He says he understands, doesn’t want to pressurise me into doing this and that he’ll wait but we talk about this every single day. His desire to have a child is so strong that he wanted to find a surrogate mother because he was also single for a long time before dating me but now that I’m here, he doesn’t need to do all that.

I feel like I’m being pushed into a corner

I told him that he needs to marry me first before I can bear kids for him because I cannot go through the same cycle but now I feel like I’m being pushed into a corner. I’ve found myself committing to allowing him to impregnate me next year but I have so many fears.
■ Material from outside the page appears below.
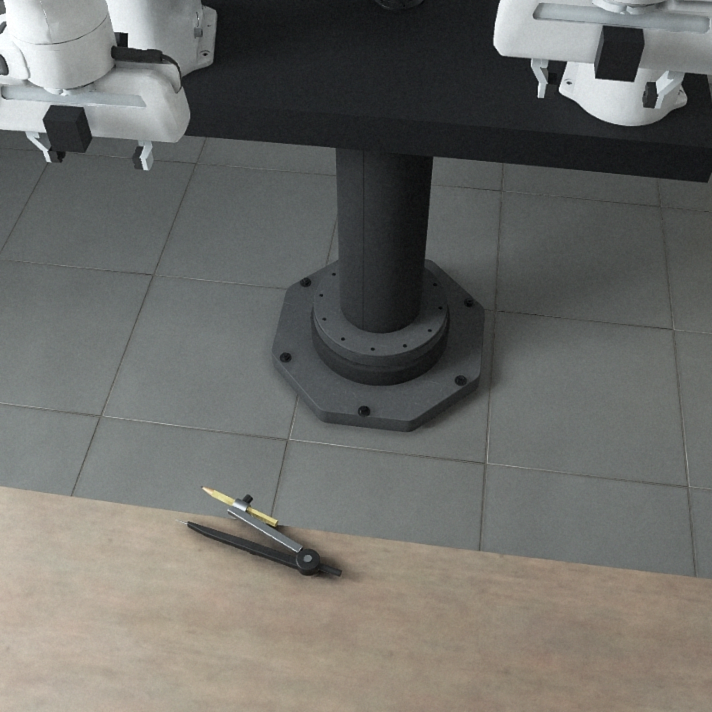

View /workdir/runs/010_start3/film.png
He has reassured me that he won’t leave me and wants me and my kids to move in with him during this process but this is all happening too fast.

I’ve refused to move in with him until he marries me but he says I make everything too difficult and make him feel like I still have reservations about our relationship. He says he’s getting the feeling that I just want to date him and not take this to another level while he’s at an age where he wants to start a family.

He has his own business and has started working longer hours to ensure that he’s able to afford a big family and have me as a housewife if that’s what I want.

His vision seems so ideal but am I wrong for insisting on marriage first?

I mean, a child is a lifelong commitment, if he’s ready for that then why is he not ready for marriage? I don’t want to end up raising three or four children by myself so I need some kind of commitment… A promise is not good enough for me.

Dear Oprah

It could totally be THAT Oprah: she gives advice all the time, who says that she doesn’t need some herself?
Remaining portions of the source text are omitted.